It happens every year - your horse is rubbing out her lovely tail or is covered with hives when the trees in your yard bloom. What can you do? Herbs can help our horses cope with the challenges of seasonal skin allergies.
Seasonal skin allergies can be among the most frustrating and difficult problems encountered by horses and owners alike. One of the most difficult aspects of treating skin allergies is determining what is actually is stimulating the reaction. It can be almost anything - insect bites, foods, supplements, plants, pollution or chemicals are all possible culprits. Ideally, if we can identify the offending substance and remove it, or move the horse, this is a good first step in a management plan followed by building immunity and reducing the allergic inflammatory response.,
The following herbs are a few options to support your horse through a difficult allergy season:
Spirulina is a variety of blue-green algae grown in fresh water. Spirulina is high in vitamins, minerals, protein, amino acids and omega 3 and 6 oils. Nutrient rich Spirulina was utilized as a food by the Aztecs in pre-colonial Mexico. Considered by many as a “whole food,” Spirulina is a powerful immuno-stimulant and anti-inflammatory with strong anti-allergy effects. It is ideal nutritional support for horses prone to allergic skin reactions. It enables the body to be less reactive to allergens and external irritants. One-half to one tablespoon daily is the recommended amount.
Huo ma ren (Fructus cannabis) is Chinese hemp seed. Chinese hemp seed is rich in oil, promoting hair growth while nourishing the skin. Huo ma ren is high in omega 3 and 6 oils, is anti-inflammatory and helps reduce itching. I recommend using a mix of fresh ground flax seed and/or wheat germ in addition to Huo ma ren. One-fourth to one-half cup of this mixture per day is ideal for supporting hair, hoof and skin.
Da qing ye (Folium isatidis) means "big green leaf" in Chinese. We know the big green leaves of Da qing ye as indigo. Over the centuries, indigo was highly prized a dye in Asia and Europe. From the TCM perspective, Da qing ye is a bitter and cold herb. As such, it clears heat (inflammation) and eliminates toxins (allergens). It is antimicrobial and anti -inflammatory. Da ging ye, like the supplement MSM, contains natural sulfur. Sulfur has a long history of use in skin remedies dating back to biblical times. Sulfur is often prescribed homeopathically for skin conditions as well.
Applied topically, a solution of strong Da ging ye tea mixed with a few drops of tea tree oil is very effective in the treatment of fungal skin infections, fly bite allergies, weepy hives and scratches.
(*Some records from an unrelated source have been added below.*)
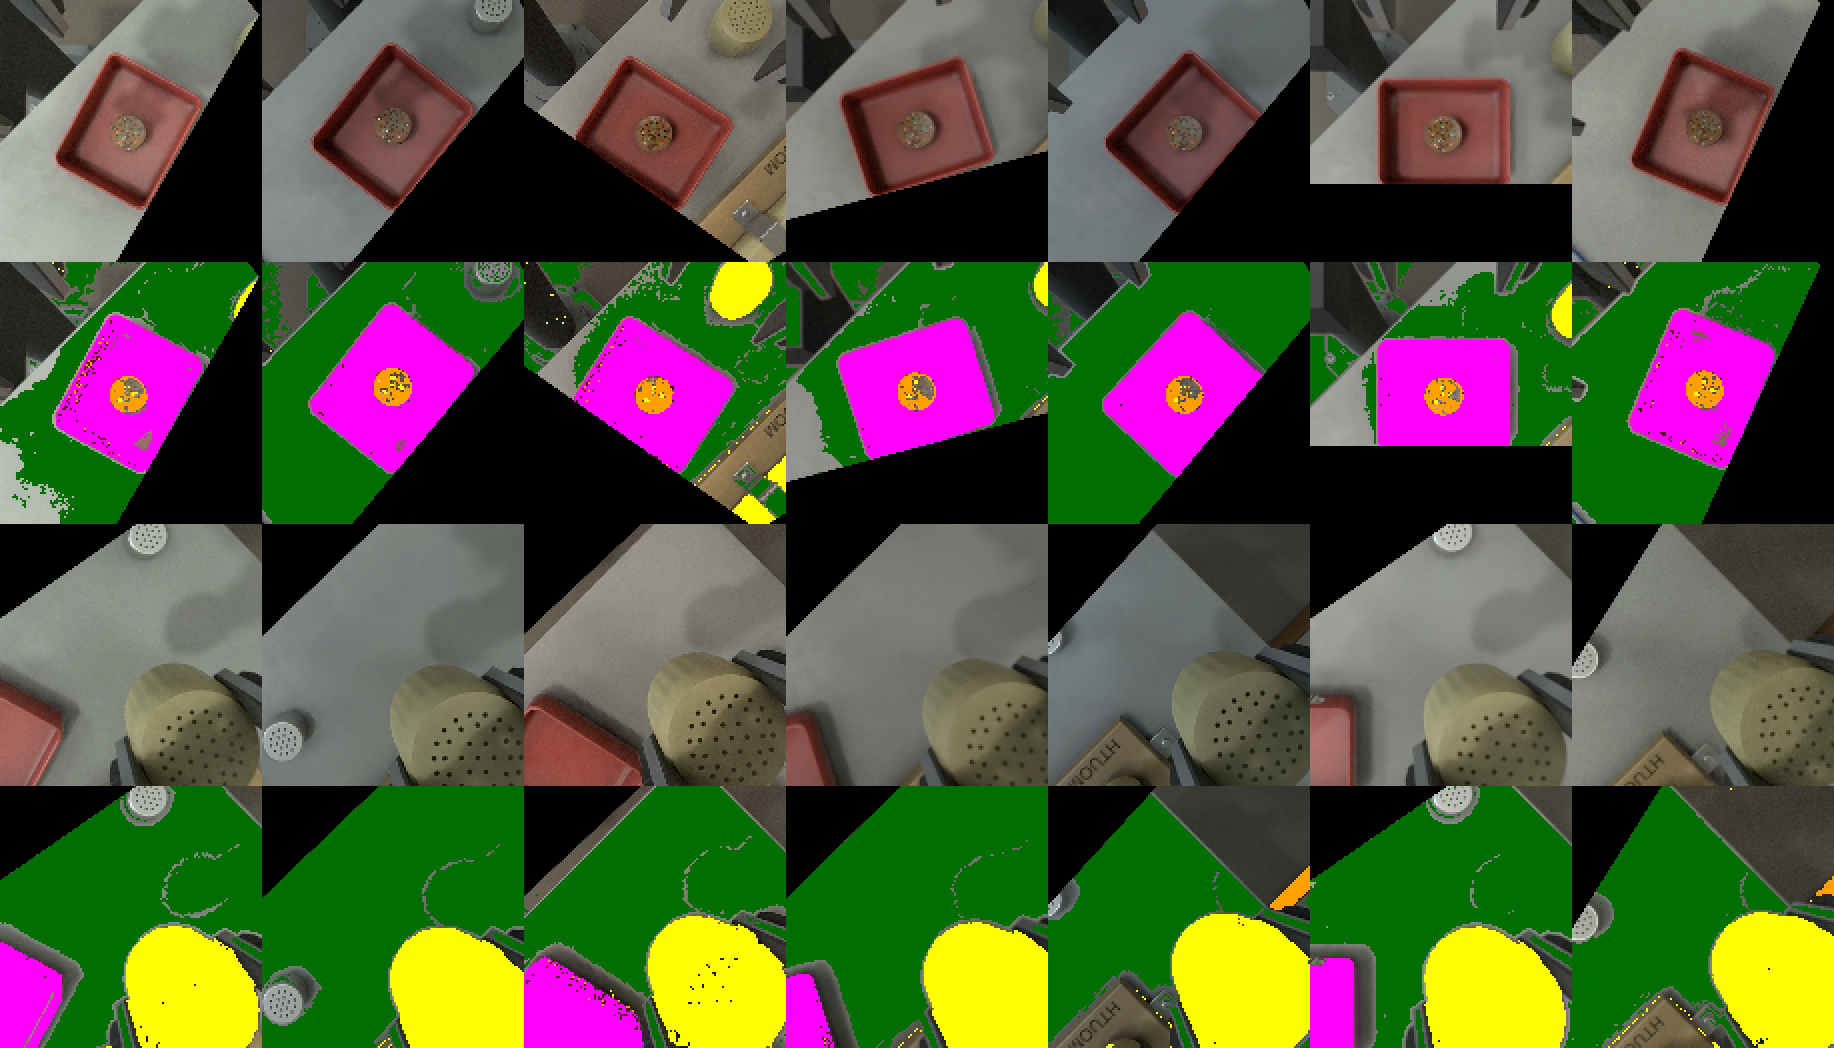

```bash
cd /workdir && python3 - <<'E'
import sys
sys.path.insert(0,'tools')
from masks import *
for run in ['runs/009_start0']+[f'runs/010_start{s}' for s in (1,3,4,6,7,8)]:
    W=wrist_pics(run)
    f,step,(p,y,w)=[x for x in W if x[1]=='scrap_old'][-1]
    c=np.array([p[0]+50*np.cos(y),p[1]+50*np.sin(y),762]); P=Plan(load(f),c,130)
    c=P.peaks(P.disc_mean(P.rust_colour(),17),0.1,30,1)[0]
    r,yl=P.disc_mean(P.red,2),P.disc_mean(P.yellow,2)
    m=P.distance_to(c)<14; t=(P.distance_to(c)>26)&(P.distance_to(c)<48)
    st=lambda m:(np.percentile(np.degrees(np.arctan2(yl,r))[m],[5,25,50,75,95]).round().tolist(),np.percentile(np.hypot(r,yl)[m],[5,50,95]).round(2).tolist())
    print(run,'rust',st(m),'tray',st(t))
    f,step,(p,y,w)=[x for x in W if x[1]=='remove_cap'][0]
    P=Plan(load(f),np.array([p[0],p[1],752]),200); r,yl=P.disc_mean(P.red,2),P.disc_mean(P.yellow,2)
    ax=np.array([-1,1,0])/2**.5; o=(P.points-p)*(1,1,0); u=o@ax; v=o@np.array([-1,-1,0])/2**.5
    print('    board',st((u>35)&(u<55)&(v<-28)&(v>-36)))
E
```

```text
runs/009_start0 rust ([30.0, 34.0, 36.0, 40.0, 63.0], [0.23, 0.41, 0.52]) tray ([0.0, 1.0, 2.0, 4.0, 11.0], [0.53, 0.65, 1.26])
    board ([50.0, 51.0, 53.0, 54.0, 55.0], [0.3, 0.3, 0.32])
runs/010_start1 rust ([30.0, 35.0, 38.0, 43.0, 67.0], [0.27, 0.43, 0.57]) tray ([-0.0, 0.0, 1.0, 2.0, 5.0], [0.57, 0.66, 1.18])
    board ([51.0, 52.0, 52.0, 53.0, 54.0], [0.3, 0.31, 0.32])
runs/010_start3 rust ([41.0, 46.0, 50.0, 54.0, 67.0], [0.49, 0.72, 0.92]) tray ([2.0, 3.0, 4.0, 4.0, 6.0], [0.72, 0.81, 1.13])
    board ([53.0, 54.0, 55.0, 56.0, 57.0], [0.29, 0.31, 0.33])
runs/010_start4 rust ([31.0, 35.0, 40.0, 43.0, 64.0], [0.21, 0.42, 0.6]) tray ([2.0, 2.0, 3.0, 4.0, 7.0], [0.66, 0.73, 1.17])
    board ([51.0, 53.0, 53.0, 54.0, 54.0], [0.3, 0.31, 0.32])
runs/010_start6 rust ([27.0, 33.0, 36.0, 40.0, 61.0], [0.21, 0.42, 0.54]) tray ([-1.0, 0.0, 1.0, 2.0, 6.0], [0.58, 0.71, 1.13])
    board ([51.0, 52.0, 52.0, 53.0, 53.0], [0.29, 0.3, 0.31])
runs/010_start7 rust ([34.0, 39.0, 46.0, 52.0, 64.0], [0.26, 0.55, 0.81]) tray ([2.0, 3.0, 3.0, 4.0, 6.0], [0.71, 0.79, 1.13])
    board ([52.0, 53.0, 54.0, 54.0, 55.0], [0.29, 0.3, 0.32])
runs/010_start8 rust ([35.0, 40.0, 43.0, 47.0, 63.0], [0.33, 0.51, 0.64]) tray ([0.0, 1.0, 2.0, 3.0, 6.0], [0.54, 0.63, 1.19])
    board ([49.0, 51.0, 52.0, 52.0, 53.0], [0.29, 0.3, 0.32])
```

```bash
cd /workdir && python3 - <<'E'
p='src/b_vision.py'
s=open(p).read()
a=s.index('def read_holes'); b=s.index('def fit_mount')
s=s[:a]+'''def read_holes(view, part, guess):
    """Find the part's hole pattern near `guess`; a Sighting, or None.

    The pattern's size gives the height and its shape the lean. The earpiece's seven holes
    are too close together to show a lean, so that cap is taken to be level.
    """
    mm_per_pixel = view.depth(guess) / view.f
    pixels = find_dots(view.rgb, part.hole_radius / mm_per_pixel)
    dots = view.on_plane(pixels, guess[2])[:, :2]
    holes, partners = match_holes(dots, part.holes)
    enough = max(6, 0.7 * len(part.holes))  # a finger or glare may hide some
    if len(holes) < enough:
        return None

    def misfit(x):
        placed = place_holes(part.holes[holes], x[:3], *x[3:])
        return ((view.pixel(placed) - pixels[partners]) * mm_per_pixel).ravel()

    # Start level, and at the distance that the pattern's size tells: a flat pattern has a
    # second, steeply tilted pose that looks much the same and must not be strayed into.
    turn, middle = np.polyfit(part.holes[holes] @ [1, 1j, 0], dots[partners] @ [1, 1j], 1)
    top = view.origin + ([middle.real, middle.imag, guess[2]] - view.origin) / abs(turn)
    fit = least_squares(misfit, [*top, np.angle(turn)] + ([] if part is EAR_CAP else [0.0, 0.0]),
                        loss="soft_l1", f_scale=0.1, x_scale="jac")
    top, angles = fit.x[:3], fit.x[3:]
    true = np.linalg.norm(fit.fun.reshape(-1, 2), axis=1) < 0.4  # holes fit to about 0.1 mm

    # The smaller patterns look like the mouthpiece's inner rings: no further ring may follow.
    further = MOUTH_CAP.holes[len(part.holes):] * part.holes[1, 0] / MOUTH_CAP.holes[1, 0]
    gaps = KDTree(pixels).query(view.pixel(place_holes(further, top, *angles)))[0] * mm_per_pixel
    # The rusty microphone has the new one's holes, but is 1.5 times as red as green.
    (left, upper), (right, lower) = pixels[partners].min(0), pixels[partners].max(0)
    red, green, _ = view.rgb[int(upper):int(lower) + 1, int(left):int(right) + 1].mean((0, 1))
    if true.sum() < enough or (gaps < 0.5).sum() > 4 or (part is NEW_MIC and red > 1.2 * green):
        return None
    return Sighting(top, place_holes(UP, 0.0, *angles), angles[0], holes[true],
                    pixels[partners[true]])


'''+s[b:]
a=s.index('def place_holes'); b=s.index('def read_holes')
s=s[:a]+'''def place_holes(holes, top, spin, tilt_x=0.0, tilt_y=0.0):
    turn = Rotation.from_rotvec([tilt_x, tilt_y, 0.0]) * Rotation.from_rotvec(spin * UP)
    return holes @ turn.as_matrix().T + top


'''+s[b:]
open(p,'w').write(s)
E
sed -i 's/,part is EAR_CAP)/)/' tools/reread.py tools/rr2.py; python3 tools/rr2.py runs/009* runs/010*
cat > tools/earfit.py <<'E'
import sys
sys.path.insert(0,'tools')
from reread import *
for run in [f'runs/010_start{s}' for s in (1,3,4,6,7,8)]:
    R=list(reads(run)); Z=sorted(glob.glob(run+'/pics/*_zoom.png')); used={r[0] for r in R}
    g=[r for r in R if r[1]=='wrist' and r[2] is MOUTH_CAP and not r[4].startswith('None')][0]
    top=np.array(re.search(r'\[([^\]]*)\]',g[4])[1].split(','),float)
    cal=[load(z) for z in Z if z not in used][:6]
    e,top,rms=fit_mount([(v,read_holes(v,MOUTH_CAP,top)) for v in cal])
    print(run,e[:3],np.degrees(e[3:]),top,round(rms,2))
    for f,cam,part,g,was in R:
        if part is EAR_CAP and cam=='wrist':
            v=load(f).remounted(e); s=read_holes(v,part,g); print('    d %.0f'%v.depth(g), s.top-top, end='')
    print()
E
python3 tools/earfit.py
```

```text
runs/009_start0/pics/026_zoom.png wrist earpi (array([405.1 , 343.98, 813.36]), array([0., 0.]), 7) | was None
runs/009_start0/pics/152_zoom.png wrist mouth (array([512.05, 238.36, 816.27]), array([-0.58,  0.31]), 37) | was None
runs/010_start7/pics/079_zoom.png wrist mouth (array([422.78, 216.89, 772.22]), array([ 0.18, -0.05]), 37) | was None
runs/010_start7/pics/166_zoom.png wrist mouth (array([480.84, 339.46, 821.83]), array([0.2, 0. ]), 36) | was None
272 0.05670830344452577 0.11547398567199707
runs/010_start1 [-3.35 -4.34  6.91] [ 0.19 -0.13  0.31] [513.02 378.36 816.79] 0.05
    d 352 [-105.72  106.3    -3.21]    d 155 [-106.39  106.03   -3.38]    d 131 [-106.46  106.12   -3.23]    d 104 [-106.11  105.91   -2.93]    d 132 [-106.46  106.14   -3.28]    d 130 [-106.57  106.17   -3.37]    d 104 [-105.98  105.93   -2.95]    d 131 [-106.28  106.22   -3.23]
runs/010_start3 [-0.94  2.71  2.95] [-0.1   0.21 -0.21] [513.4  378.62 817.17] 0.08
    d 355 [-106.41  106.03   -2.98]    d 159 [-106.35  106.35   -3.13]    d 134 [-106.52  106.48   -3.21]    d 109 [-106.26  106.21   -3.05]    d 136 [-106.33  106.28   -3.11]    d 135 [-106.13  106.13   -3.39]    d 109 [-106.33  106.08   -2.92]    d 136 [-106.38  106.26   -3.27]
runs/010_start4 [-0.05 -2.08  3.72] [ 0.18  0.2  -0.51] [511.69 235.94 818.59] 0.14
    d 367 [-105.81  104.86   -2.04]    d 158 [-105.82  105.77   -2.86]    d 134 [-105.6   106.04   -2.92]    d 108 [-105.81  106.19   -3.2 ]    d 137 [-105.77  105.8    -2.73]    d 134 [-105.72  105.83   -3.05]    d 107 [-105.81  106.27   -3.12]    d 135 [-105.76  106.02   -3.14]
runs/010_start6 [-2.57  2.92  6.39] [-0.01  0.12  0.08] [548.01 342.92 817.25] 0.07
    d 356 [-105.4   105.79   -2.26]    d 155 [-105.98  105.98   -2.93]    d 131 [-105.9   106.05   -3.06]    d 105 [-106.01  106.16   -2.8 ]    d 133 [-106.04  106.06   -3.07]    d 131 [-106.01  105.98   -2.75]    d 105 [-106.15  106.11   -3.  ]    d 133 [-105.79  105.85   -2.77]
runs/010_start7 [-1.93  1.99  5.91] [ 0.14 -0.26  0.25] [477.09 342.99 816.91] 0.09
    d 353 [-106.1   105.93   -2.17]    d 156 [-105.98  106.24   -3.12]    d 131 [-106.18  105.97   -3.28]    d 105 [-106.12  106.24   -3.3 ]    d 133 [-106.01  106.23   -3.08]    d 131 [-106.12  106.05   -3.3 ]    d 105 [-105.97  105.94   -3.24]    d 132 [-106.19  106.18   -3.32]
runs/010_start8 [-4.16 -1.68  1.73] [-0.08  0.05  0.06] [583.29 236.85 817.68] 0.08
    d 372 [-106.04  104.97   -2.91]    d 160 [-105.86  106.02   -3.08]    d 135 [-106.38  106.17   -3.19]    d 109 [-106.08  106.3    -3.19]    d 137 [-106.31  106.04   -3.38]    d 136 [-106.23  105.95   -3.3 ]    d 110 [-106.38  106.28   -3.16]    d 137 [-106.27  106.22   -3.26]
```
Note of caution: Da ging ye should be used internally with caution. Horses with sulfur allergies or sulfonamide antibiotic sensitivities or deficient individuals prone to diarrhea or with weak digestive systems should avoid internal use completely.
I also recommend eliminating sweet and heat producing foods from the buckets of horses suffering from skin allergies. From the traditional Chinese medicine perspective, feeds containing molasses, sugar or corn create a condition of internal dampness and heat which aggravate itchy, inflamed skin.